The STS-104/7A mission was to deliver the US Airlock named 'Quest' to the ISS. Failures of the ISS computers and SSRMS caused delays in the 7A mission. The delays even threatened to delay the 7A mission until after 7A.1 which is more importantly to return the ISS-2 crew. After the failures were well understood and contingencies developed the 7A flight was rescheduled for July 12 with 7A.1 for the first week in August. If launch is delayed to some point, 7A.1 will take a higher priority, fly as scheduled to replace the ISS-2 crew, and 7A would fly in September. After a scheduled launch on July 12, the shuttle Atlantis (OV-104) will dock to the ISS on flight day 3.

FD 1 - Launch
FD 2 - EVA and Rendezvous preparations
FD 3 - Docking & hatch opening, crews meet and conference reviewing EVA and Airlock installation plans
FD 4 - Airlock Installation EVA#1. After EVA, the shuttle-station hatches will be opened again and the shuttle crew will aid in activation of the airlock and connecting it to station systems
FD 5 - EVA #2 Prep, Airlock preparations & outfitting.
FD 6 - EVA #2 preparations
FD 7 - EVA #2 Install 2 air tanks.
FD 8 - Off duty time & EVA #3 preparations
FD 9 - EVA #3 Install 2 air tanks
FD 10 - Undocking
FD 11 - Landing Preparations
FD 12 - Landing

The Airlock

For a detailed development events list for the US Airlock, see US Airlock Development.

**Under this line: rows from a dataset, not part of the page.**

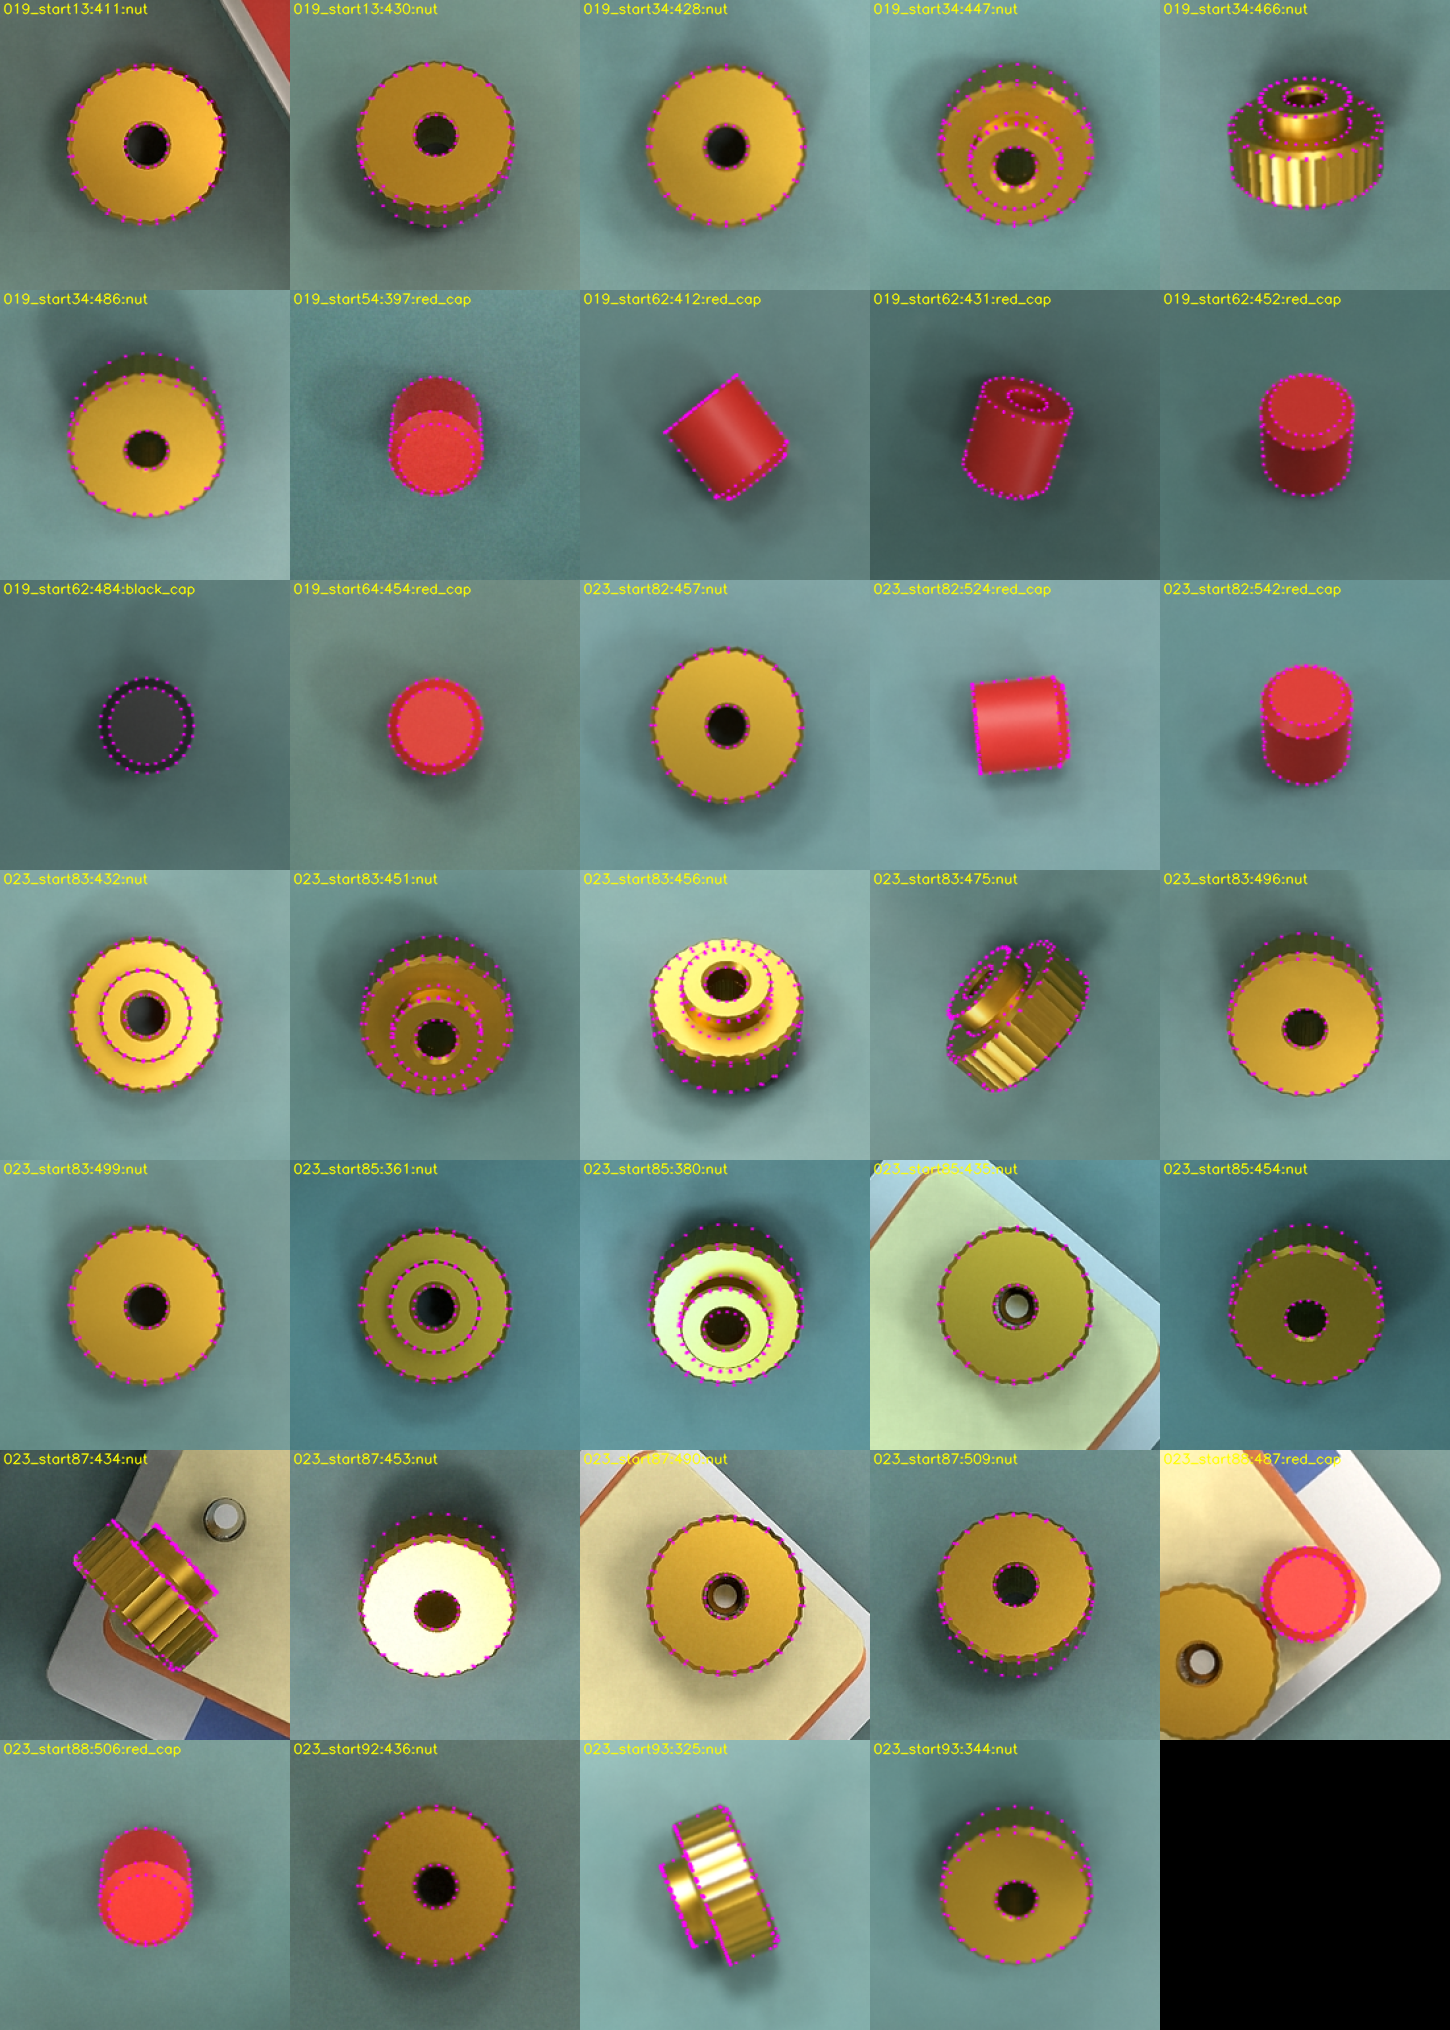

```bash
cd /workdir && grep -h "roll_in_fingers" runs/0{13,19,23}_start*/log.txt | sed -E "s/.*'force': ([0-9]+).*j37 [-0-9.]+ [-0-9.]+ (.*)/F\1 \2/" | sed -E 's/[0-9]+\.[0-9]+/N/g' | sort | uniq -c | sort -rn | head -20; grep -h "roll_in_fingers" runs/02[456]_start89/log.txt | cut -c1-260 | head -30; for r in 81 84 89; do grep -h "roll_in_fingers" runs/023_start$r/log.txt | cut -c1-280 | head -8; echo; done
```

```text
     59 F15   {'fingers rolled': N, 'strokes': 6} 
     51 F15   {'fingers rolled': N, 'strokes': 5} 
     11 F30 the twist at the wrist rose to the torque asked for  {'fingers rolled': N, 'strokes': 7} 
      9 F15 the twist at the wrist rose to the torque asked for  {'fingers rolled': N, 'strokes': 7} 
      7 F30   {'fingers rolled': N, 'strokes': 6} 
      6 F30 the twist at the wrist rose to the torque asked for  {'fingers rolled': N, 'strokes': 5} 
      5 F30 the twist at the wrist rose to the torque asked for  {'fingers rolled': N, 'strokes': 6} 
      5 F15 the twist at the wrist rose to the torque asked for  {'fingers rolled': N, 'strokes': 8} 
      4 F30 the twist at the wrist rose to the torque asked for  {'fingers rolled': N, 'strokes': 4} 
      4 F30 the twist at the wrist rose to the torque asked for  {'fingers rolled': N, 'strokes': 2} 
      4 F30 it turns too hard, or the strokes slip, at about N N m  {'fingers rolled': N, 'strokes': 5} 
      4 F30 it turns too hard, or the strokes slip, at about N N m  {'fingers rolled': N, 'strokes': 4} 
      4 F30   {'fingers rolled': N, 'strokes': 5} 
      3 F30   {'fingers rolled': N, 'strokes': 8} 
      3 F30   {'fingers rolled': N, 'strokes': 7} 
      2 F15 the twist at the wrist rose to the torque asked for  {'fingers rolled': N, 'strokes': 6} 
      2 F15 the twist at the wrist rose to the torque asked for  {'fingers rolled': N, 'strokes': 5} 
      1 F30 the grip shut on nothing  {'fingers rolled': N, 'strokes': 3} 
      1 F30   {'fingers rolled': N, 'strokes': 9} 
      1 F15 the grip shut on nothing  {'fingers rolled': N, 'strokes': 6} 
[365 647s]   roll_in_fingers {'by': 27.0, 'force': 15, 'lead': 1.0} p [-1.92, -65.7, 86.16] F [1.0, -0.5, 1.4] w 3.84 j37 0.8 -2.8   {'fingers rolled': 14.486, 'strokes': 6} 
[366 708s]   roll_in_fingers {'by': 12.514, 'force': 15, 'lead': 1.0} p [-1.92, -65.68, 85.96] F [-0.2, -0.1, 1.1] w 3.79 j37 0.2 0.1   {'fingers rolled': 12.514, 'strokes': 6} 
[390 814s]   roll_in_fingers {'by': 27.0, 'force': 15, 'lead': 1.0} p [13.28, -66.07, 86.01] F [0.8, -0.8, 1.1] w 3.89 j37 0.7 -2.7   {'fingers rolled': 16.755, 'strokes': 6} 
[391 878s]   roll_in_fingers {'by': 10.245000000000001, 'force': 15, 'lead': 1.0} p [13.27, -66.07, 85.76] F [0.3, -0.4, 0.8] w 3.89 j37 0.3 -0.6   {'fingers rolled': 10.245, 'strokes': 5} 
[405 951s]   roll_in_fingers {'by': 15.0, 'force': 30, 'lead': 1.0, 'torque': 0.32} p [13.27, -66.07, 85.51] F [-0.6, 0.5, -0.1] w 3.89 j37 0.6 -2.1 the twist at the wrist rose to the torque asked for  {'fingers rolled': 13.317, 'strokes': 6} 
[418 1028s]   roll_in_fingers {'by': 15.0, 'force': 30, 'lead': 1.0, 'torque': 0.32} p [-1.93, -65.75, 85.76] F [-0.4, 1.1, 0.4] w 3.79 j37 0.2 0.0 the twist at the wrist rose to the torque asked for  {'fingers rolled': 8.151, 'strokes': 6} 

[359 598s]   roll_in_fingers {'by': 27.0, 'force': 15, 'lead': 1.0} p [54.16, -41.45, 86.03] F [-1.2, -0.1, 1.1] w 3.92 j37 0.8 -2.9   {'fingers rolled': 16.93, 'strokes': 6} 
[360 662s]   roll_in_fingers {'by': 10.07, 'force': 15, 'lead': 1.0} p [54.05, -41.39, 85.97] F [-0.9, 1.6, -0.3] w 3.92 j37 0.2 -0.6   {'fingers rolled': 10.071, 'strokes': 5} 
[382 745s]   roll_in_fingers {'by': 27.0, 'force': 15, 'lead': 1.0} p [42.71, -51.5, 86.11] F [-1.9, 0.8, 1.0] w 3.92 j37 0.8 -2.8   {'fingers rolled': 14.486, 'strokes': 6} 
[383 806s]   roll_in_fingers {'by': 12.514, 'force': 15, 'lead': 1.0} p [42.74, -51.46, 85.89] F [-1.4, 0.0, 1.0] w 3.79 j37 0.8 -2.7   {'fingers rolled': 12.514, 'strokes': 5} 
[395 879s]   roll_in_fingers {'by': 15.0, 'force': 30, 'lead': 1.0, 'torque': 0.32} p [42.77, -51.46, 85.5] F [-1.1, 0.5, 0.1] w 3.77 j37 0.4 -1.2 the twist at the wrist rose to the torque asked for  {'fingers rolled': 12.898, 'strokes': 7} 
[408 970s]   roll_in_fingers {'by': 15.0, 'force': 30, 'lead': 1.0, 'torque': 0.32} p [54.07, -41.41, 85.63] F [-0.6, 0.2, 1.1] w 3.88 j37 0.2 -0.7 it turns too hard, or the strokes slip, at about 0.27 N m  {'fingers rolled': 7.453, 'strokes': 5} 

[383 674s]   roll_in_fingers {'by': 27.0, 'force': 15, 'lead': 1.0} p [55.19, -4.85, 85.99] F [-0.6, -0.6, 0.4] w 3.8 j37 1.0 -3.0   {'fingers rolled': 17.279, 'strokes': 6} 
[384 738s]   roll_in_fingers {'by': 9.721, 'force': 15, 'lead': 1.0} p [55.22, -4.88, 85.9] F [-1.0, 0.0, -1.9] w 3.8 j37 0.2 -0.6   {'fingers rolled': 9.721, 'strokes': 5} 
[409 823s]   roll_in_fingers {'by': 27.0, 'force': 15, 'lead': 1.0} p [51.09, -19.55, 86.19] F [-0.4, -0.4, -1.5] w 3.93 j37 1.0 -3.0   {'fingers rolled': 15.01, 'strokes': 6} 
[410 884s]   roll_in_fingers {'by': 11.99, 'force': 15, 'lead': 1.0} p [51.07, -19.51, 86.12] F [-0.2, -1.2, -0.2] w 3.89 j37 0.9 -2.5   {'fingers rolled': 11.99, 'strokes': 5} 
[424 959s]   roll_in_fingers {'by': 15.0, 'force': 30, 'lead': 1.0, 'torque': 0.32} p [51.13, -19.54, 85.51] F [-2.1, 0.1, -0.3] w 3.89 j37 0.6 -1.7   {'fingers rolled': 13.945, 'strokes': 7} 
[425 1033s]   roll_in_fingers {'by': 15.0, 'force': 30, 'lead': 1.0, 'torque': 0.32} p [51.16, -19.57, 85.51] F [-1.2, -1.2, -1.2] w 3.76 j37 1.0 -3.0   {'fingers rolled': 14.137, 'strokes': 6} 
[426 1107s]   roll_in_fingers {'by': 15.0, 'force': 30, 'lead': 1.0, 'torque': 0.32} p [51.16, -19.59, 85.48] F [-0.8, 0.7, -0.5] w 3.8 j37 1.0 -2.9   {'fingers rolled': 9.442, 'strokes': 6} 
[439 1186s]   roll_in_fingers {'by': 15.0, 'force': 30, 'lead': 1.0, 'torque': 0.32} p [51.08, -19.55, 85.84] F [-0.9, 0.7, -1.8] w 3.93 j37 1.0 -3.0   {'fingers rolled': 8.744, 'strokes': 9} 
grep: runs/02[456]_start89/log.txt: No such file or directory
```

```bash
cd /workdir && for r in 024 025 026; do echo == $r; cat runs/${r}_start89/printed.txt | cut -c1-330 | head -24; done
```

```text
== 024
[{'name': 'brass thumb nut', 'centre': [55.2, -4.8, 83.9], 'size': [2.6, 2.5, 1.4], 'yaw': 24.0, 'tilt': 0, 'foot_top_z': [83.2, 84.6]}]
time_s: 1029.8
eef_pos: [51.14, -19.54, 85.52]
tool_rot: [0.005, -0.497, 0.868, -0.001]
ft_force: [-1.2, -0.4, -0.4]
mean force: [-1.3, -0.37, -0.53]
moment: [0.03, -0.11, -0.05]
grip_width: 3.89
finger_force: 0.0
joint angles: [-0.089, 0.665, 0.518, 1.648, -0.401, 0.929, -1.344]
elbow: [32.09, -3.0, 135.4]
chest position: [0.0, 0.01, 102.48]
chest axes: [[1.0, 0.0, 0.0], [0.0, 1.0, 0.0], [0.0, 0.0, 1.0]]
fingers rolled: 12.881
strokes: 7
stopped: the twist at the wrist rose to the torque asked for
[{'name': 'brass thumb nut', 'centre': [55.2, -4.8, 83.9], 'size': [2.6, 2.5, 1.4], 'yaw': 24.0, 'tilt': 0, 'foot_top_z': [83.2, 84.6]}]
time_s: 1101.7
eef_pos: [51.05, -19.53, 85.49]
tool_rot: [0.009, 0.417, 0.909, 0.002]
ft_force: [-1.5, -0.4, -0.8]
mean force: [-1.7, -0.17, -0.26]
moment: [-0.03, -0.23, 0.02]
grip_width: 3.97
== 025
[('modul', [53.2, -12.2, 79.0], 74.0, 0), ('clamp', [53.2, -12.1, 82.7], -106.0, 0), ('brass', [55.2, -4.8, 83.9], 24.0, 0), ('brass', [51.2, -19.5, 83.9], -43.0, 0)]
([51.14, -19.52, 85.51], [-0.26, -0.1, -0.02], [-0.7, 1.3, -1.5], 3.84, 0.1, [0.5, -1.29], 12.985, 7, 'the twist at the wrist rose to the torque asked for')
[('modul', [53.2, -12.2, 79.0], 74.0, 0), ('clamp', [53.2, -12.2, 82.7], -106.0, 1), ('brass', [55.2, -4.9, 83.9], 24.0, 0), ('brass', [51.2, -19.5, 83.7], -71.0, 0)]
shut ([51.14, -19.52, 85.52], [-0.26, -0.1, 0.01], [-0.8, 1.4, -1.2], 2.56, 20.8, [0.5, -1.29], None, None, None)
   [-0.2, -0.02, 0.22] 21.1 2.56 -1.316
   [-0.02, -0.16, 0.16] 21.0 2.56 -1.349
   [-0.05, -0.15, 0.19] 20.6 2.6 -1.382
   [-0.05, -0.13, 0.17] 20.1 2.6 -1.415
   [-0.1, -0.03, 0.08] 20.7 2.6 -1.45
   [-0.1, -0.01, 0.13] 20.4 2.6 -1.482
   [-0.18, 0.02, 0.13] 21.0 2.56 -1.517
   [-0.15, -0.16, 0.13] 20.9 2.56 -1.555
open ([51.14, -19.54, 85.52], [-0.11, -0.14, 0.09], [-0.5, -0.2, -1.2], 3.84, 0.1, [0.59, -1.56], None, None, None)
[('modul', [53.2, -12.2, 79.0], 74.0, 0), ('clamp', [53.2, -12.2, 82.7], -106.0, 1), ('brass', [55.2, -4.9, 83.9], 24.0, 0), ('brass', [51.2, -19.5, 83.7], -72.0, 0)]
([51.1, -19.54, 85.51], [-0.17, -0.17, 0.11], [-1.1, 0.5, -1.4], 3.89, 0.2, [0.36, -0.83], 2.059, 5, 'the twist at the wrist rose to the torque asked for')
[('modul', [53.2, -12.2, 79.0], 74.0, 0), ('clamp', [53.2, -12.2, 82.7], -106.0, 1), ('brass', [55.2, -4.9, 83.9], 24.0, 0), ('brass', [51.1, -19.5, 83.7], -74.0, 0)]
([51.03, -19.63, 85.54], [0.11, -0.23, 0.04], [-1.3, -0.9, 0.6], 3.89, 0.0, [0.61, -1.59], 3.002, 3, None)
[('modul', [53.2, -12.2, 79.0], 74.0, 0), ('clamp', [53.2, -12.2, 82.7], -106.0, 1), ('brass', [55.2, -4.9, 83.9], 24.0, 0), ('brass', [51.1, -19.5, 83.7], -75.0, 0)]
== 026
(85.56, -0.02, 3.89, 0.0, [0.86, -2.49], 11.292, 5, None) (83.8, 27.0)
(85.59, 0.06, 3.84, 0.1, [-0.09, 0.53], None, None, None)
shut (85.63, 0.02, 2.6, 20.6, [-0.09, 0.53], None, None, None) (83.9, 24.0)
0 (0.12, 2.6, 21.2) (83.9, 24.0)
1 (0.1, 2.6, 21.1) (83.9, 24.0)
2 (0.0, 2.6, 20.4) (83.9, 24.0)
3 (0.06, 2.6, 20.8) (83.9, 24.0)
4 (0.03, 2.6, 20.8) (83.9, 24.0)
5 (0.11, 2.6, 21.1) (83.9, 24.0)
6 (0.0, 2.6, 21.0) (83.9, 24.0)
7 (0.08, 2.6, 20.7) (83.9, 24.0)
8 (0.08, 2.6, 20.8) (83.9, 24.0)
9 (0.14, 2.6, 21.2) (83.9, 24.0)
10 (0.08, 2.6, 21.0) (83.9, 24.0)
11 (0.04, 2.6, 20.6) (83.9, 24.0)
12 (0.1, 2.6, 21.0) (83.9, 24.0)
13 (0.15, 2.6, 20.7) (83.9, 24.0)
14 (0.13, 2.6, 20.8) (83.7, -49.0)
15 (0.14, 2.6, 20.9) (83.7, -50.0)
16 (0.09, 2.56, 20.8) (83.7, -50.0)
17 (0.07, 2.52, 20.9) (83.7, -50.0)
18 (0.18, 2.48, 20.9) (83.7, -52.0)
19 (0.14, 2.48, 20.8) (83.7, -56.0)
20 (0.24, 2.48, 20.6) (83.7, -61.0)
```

The Airlock is to provide the ISS with a robust EVA facility to replace the Russian Service Module docking node airlock facility (which only interfaces with Russian Orlan suits). The US airlock serves both shuttle EMU space suits, and Russian Orlan suits. Using the Russian airlock is risky if for some reason it can't be repressurized, as it would divide the station in two. Just using it causes disruptions in air flow between modules and communications and control lines that have to be disconnected to its close hatches. It also has more limited air replenishment tanks (those carried onboard some Progress resupply flights), and very limited space for tools and equipment. To improve the situation on the Russian side, a docking compartment and airlock will be attached to the Service Module later in 2001, however it will be a much smaller and limited airlock than the US Airlock.

These factors make EVA's from the Russian segment of the station very undesirable and disruptive to routine station operations, hence all ISS EVA's (except for a minor Service Module hatch movement) have been done from docked space shuttles. With the addition of the US Airlock, ISS crews can now perform maintenance EVA's, station construction, and shuttle assembly missions can use the station airlock instead of the shuttles, reducing interruptions in shuttle docked operations (the shuttle airlock use blocks the shuttle-station docking port)

The airlock consists of a large pressurized module for space suit storage, servicing tools and EVA tools, and a smaller airlock module similar to the space shuttle airlock, capable of holding 2 astronauts and some equipment. The outside of the airlock is used to attach air tanks to replenish what's lost when the airlock is depressurized to space (air is not reclaimed when depressurizing), and tool boxes. The air tanks can be replaced periodically by shuttle servicing missions. The airlock contains:

  • Avionics rack including 3 communications panels for wired microphones, or EVA spacesuit radio repeaters to pass signals from the suits radios to the station radio system.
  • Another rack in the equipment space provides the ability to regenerate space suit carbon dioxide filters, using high temperatures to bake carbon dioxide out of spacesuit filters enabling them to absorb carbon dioxide again on another EVA. Previously all filters were returned to Earth once they were used up and fresh ones replaced in suits.
  • Along with the airlock, 2 sets of 2 tanks (oxygen and nitrogen) will be attached to the Airlock once its installed to be used to pressurize the airlock, the station when needed, and supply experiments in the US segment modules.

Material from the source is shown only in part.